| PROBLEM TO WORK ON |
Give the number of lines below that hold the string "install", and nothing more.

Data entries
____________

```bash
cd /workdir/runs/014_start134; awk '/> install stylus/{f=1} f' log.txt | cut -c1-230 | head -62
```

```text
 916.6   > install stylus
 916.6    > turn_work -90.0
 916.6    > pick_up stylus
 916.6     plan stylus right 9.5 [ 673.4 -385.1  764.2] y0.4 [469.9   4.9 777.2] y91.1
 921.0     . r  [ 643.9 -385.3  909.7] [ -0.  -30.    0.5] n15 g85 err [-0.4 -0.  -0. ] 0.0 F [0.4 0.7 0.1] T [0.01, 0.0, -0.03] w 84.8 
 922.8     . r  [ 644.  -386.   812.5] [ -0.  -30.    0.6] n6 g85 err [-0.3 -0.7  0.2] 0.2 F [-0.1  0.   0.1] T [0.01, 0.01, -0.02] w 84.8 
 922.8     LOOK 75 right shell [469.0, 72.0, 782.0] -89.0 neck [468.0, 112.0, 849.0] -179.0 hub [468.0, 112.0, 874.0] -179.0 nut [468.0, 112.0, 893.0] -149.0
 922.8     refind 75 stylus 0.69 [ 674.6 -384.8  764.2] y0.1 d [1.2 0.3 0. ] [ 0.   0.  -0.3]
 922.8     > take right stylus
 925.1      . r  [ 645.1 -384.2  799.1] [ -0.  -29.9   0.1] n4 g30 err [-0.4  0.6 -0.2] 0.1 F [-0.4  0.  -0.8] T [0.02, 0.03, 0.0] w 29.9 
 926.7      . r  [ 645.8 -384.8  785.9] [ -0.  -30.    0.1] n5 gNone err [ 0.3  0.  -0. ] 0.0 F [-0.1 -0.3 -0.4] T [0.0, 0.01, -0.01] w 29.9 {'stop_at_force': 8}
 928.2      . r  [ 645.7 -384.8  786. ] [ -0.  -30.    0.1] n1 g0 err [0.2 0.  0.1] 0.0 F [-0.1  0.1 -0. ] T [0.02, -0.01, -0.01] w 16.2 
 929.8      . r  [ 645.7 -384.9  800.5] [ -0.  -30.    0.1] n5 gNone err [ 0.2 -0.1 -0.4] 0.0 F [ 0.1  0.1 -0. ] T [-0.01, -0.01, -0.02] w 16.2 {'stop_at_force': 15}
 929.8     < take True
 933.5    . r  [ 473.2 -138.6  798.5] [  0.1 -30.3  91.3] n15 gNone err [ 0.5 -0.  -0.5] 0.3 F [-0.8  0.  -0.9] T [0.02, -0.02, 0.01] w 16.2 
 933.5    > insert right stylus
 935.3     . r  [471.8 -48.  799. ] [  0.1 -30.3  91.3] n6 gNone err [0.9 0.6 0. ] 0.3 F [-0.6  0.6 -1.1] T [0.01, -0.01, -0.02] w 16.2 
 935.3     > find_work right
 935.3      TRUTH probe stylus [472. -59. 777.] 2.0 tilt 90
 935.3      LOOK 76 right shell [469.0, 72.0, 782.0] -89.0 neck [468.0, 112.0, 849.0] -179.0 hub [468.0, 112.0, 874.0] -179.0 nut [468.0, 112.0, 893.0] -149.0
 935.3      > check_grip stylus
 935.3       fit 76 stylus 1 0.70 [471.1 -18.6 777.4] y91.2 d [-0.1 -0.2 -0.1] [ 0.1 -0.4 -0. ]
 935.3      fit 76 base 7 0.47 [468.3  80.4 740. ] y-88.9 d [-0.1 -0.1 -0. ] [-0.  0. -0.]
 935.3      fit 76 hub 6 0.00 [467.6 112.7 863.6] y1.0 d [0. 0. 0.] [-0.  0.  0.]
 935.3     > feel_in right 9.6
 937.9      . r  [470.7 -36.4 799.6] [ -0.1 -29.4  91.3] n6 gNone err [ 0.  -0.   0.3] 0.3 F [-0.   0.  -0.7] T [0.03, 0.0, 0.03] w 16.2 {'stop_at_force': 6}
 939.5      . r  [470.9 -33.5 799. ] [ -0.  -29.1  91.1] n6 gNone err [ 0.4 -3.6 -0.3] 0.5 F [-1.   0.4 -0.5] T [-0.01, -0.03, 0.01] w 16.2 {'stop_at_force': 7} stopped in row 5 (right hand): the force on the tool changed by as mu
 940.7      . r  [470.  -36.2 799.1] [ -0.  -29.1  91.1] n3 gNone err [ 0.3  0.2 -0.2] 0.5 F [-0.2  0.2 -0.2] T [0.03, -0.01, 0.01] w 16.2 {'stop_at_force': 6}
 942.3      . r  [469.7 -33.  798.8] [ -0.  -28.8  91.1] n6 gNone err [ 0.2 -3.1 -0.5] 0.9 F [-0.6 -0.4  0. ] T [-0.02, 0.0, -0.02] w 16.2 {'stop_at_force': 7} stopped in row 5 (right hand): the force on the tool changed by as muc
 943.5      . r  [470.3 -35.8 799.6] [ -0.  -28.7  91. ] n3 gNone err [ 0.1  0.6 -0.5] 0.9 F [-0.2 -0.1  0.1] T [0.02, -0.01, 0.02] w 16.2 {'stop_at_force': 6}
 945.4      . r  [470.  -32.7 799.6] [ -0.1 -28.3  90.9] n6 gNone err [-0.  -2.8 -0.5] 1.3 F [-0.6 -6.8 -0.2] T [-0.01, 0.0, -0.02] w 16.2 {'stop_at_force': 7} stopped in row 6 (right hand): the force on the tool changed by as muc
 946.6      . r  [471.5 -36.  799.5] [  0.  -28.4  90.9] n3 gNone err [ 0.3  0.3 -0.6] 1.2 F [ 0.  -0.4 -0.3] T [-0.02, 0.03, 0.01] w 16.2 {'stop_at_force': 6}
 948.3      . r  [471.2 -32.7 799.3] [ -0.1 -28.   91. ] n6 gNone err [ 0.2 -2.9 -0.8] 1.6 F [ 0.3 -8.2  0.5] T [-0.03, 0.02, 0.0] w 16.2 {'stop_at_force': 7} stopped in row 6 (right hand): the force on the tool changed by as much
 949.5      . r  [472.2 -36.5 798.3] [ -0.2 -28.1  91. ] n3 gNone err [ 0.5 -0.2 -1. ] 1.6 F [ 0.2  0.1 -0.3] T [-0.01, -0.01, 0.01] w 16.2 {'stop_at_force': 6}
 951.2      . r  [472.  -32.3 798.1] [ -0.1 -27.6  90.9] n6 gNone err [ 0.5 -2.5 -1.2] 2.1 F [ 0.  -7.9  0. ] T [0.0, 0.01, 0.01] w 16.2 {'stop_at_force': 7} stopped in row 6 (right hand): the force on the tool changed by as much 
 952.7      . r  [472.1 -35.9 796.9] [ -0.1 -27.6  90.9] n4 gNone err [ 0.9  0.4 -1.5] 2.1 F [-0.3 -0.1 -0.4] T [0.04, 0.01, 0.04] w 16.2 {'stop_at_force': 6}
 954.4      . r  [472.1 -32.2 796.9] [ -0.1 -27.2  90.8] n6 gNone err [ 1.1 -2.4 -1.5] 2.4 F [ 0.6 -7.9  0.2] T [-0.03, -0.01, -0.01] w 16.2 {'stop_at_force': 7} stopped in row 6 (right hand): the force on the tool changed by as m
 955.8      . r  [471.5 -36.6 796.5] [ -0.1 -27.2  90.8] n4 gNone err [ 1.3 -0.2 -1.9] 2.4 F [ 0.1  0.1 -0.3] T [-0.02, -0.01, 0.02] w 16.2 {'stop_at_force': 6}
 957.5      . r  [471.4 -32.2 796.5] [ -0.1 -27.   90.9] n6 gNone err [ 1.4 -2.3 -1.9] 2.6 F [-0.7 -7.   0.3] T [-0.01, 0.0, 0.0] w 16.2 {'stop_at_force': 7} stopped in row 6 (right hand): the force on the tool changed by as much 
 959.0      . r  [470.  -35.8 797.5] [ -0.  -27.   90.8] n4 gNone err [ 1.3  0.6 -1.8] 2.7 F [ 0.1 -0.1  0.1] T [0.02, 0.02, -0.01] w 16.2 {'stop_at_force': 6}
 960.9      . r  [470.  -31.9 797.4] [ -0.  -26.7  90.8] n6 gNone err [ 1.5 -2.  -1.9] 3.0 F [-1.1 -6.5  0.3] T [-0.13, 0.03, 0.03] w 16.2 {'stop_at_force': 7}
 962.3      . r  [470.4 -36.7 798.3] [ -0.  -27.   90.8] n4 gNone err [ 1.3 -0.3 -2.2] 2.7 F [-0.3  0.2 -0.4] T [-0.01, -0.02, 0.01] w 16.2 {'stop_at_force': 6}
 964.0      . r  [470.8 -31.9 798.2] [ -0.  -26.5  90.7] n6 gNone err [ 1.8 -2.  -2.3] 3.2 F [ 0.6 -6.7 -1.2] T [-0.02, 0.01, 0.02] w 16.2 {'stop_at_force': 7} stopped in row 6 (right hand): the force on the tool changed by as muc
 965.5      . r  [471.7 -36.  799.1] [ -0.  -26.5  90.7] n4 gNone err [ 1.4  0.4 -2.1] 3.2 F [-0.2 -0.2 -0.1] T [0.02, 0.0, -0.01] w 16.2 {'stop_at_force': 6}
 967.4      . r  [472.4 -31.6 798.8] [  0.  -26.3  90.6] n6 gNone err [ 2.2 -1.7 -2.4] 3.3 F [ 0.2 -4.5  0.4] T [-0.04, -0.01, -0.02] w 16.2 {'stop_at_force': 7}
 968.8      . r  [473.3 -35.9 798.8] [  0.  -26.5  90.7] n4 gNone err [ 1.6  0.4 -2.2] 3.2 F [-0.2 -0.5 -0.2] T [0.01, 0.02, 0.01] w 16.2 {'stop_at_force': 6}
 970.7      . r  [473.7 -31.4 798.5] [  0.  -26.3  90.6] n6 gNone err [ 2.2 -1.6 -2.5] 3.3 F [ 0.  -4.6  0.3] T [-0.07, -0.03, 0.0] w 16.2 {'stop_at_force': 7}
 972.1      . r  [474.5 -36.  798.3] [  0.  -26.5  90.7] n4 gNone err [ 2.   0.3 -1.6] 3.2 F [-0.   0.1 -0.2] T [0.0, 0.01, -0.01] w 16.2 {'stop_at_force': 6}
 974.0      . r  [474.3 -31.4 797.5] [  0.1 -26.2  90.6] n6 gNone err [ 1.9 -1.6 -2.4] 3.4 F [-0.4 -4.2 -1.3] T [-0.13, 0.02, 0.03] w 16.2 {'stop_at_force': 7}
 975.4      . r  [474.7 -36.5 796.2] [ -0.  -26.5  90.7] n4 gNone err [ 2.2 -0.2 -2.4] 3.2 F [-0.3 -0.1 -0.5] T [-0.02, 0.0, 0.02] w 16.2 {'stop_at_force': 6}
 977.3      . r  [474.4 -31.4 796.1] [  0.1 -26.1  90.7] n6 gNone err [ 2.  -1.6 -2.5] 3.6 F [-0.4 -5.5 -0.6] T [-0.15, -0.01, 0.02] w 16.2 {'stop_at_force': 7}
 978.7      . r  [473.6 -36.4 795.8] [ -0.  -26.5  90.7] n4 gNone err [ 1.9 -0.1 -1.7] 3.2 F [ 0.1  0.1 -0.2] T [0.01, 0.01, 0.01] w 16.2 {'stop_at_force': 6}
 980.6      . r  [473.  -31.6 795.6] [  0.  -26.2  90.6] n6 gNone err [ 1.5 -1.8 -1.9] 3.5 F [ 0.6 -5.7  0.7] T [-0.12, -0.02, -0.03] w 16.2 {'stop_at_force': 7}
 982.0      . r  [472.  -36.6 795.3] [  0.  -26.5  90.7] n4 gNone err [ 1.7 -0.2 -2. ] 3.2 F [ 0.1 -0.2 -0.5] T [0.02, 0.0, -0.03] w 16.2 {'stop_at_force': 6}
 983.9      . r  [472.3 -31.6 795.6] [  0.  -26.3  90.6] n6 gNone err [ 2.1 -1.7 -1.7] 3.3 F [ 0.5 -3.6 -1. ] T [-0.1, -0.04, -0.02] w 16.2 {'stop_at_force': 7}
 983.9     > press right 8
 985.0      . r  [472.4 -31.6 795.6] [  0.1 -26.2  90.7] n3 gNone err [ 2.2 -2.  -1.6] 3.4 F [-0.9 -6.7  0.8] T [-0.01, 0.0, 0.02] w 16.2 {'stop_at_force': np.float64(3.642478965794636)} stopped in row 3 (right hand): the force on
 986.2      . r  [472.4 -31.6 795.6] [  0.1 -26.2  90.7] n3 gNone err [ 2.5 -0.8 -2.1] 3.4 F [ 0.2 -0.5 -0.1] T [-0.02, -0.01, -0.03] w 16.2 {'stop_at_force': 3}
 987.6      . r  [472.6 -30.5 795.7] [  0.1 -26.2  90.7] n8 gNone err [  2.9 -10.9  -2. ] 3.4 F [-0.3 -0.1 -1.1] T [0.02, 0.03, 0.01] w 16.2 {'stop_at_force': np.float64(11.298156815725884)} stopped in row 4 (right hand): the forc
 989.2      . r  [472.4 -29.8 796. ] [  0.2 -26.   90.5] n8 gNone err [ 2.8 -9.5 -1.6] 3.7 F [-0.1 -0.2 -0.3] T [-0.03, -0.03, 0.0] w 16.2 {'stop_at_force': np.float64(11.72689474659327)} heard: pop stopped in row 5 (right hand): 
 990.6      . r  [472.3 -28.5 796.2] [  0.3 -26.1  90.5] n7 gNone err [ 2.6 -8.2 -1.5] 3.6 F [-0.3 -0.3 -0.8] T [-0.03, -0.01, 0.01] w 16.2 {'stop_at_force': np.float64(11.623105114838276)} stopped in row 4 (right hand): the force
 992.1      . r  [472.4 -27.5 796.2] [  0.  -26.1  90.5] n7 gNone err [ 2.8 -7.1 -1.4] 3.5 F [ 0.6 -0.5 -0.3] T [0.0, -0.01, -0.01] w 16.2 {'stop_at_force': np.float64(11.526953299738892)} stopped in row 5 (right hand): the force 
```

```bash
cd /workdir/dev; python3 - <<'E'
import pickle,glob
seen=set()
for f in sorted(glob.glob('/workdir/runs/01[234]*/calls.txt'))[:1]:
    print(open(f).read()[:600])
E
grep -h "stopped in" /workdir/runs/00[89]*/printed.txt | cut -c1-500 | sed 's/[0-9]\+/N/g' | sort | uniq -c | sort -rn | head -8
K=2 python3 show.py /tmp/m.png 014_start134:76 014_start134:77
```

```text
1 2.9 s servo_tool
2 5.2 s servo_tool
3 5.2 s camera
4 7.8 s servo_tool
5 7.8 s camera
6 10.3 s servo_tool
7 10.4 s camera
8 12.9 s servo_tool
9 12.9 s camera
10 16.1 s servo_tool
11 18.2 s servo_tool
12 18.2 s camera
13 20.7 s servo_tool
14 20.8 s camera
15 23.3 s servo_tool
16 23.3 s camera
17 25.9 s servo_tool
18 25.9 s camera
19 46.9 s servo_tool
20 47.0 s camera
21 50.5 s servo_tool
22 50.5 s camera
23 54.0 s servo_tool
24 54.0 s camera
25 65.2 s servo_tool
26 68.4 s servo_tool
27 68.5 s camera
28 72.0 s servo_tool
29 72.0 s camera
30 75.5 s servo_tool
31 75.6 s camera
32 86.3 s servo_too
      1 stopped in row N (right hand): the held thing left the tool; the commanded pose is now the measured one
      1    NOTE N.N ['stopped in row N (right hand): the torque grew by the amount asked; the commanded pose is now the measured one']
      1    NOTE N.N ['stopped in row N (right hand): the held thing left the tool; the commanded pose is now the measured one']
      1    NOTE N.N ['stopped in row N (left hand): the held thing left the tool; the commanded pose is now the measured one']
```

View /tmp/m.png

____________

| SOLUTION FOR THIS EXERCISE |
2